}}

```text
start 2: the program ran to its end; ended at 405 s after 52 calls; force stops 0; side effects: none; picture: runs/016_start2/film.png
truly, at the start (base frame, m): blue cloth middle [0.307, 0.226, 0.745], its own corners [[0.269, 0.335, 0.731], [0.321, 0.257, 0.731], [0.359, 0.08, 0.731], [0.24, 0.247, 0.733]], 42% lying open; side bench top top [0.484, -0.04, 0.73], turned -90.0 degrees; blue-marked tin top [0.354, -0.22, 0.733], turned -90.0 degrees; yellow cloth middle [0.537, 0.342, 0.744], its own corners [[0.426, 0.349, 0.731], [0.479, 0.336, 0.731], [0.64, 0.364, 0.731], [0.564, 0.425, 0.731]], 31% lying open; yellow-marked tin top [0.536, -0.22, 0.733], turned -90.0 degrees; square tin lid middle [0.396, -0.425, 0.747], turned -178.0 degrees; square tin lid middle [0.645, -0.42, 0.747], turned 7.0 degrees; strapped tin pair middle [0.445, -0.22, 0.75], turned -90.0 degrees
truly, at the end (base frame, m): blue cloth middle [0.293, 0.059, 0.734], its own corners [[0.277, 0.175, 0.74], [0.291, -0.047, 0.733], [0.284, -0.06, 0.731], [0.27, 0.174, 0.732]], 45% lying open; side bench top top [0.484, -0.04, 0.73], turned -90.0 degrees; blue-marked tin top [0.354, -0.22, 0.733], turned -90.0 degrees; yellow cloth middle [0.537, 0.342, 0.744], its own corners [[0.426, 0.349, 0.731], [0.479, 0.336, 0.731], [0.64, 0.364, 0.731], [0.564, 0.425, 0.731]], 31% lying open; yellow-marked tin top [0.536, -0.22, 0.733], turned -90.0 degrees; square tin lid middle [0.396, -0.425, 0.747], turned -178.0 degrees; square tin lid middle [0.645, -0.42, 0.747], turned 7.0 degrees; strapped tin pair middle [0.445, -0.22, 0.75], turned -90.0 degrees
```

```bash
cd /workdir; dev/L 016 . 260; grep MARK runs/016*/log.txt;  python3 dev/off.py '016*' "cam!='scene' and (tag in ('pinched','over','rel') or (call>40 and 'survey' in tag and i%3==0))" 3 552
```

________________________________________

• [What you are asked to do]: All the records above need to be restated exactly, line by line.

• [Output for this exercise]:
}}

```text
start 2: the program ran to its end; ended at 405 s after 52 calls; force stops 0; side effects: none; picture: runs/016_start2/film.png
truly, at the start (base frame, m): blue cloth middle [0.307, 0.226, 0.745], its own corners [[0.269, 0.335, 0.731], [0.321, 0.257, 0.731], [0.359, 0.08, 0.731], [0.24, 0.247, 0.733]], 42% lying open; side bench top top [0.484, -0.04, 0.73], turned -90.0 degrees; blue-marked tin top [0.354, -0.22, 0.733], turned -90.0 degrees; yellow cloth middle [0.537, 0.342, 0.744], its own corners [[0.426, 0.349, 0.731], [0.479, 0.336, 0.731], [0.64, 0.364, 0.731], [0.564, 0.425, 0.731]], 31% lying open; yellow-marked tin top [0.536, -0.22, 0.733], turned -90.0 degrees; square tin lid middle [0.396, -0.425, 0.747], turned -178.0 degrees; square tin lid middle [0.645, -0.42, 0.747], turned 7.0 degrees; strapped tin pair middle [0.445, -0.22, 0.75], turned -90.0 degrees
truly, at the end (base frame, m): blue cloth middle [0.293, 0.059, 0.734], its own corners [[0.277, 0.175, 0.74], [0.291, -0.047, 0.733], [0.284, -0.06, 0.731], [0.27, 0.174, 0.732]], 45% lying open; side bench top top [0.484, -0.04, 0.73], turned -90.0 degrees; blue-marked tin top [0.354, -0.22, 0.733], turned -90.0 degrees; yellow cloth middle [0.537, 0.342, 0.744], its own corners [[0.426, 0.349, 0.731], [0.479, 0.336, 0.731], [0.64, 0.364, 0.731], [0.564, 0.425, 0.731]], 31% lying open; yellow-marked tin top [0.536, -0.22, 0.733], turned -90.0 degrees; square tin lid middle [0.396, -0.425, 0.747], turned -178.0 degrees; square tin lid middle [0.645, -0.42, 0.747], turned 7.0 degrees; strapped tin pair middle [0.445, -0.22, 0.75], turned -90.0 degrees
```

```bash
cd /workdir; dev/L 016 . 260; grep MARK runs/016*/log.txt;  python3 dev/off.py '016*' "cam!='scene' and (tag in ('pinched','over','rel') or (call>40 and 'survey' in tag and i%3==0))" 3 552
```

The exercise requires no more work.